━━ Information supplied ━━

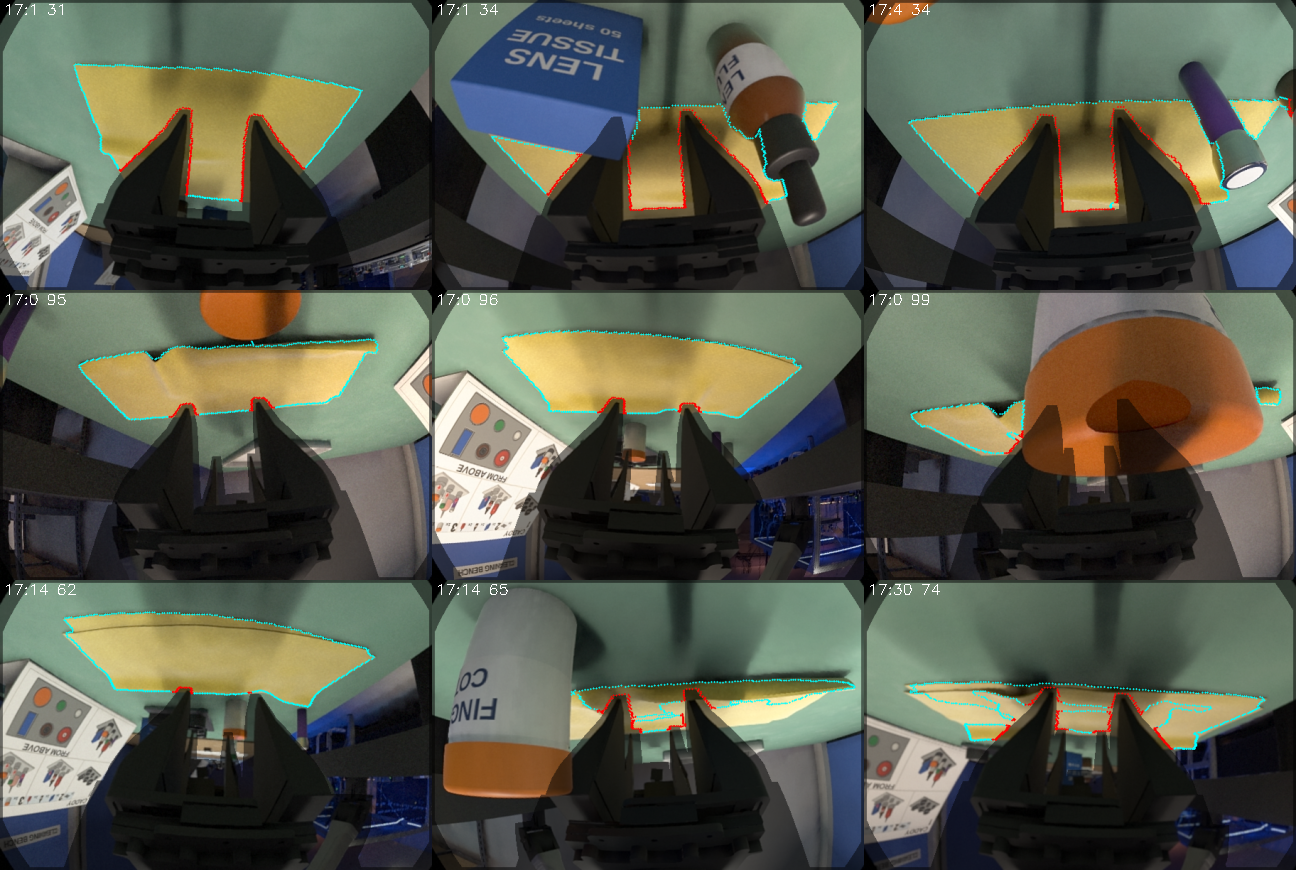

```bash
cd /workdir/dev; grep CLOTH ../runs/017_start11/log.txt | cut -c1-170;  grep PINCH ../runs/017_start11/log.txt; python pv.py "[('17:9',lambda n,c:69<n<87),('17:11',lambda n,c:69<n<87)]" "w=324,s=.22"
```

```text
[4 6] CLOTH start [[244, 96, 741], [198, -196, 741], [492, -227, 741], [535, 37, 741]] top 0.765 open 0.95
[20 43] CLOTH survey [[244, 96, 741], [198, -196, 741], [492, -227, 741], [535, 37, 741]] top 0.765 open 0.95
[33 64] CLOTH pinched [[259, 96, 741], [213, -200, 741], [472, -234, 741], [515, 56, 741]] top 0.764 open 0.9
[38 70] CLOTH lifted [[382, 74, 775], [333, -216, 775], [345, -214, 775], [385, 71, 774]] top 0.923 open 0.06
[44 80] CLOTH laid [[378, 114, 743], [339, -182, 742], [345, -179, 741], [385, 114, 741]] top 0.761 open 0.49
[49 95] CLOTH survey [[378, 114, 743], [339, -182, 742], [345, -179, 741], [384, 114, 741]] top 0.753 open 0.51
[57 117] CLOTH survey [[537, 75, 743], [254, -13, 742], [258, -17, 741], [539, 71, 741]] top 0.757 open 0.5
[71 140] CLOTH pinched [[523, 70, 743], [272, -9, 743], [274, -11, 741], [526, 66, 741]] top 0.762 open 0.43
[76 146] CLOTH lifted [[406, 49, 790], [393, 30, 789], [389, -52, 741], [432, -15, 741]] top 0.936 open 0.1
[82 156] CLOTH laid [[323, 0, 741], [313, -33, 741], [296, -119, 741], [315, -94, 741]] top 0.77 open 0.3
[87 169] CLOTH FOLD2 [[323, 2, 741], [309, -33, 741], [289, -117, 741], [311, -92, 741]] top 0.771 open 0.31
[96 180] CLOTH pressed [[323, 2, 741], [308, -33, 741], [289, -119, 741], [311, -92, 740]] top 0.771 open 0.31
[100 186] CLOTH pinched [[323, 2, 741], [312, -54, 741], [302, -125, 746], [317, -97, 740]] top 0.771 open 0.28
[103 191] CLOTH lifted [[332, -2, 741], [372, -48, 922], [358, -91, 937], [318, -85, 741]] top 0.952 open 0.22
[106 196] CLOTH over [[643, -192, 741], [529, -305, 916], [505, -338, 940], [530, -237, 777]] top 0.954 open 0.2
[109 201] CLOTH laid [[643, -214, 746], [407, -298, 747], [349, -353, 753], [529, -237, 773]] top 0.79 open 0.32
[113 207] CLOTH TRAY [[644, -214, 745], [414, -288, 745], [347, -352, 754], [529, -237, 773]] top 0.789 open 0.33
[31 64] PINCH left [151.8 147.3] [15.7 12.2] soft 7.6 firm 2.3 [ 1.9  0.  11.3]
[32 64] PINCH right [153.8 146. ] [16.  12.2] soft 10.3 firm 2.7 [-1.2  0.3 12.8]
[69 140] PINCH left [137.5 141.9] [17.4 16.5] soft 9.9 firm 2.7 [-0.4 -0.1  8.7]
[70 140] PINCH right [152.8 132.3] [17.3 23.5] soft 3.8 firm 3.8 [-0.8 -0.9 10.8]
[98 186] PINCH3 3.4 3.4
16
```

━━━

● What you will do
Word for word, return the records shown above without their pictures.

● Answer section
```bash
cd /workdir/dev; grep CLOTH ../runs/017_start11/log.txt | cut -c1-170;  grep PINCH ../runs/017_start11/log.txt; python pv.py "[('17:9',lambda n,c:69<n<87),('17:11',lambda n,c:69<n<87)]" "w=324,s=.22"
```

```text
[4 6] CLOTH start [[244, 96, 741], [198, -196, 741], [492, -227, 741], [535, 37, 741]] top 0.765 open 0.95
[20 43] CLOTH survey [[244, 96, 741], [198, -196, 741], [492, -227, 741], [535, 37, 741]] top 0.765 open 0.95
[33 64] CLOTH pinched [[259, 96, 741], [213, -200, 741], [472, -234, 741], [515, 56, 741]] top 0.764 open 0.9
[38 70] CLOTH lifted [[382, 74, 775], [333, -216, 775], [345, -214, 775], [385, 71, 774]] top 0.923 open 0.06
[44 80] CLOTH laid [[378, 114, 743], [339, -182, 742], [345, -179, 741], [385, 114, 741]] top 0.761 open 0.49
[49 95] CLOTH survey [[378, 114, 743], [339, -182, 742], [345, -179, 741], [384, 114, 741]] top 0.753 open 0.51
[57 117] CLOTH survey [[537, 75, 743], [254, -13, 742], [258, -17, 741], [539, 71, 741]] top 0.757 open 0.5
[71 140] CLOTH pinched [[523, 70, 743], [272, -9, 743], [274, -11, 741], [526, 66, 741]] top 0.762 open 0.43
[76 146] CLOTH lifted [[406, 49, 790], [393, 30, 789], [389, -52, 741], [432, -15, 741]] top 0.936 open 0.1
[82 156] CLOTH laid [[323, 0, 741], [313, -33, 741], [296, -119, 741], [315, -94, 741]] top 0.77 open 0.3
[87 169] CLOTH FOLD2 [[323, 2, 741], [309, -33, 741], [289, -117, 741], [311, -92, 741]] top 0.771 open 0.31
[96 180] CLOTH pressed [[323, 2, 741], [308, -33, 741], [289, -119, 741], [311, -92, 740]] top 0.771 open 0.31
[100 186] CLOTH pinched [[323, 2, 741], [312, -54, 741], [302, -125, 746], [317, -97, 740]] top 0.771 open 0.28
[103 191] CLOTH lifted [[332, -2, 741], [372, -48, 922], [358, -91, 937], [318, -85, 741]] top 0.952 open 0.22
[106 196] CLOTH over [[643, -192, 741], [529, -305, 916], [505, -338, 940], [530, -237, 777]] top 0.954 open 0.2
[109 201] CLOTH laid [[643, -214, 746], [407, -298, 747], [349, -353, 753], [529, -237, 773]] top 0.79 open 0.32
[113 207] CLOTH TRAY [[644, -214, 745], [414, -288, 745], [347, -352, 754], [529, -237, 773]] top 0.789 open 0.33
[31 64] PINCH left [151.8 147.3] [15.7 12.2] soft 7.6 firm 2.3 [ 1.9  0.  11.3]
[32 64] PINCH right [153.8 146. ] [16.  12.2] soft 10.3 firm 2.7 [-1.2  0.3 12.8]
[69 140] PINCH left [137.5 141.9] [17.4 16.5] soft 9.9 firm 2.7 [-0.4 -0.1  8.7]
[70 140] PINCH right [152.8 132.3] [17.3 23.5] soft 3.8 firm 3.8 [-0.8 -0.9 10.8]
[98 186] PINCH3 3.4 3.4
16
```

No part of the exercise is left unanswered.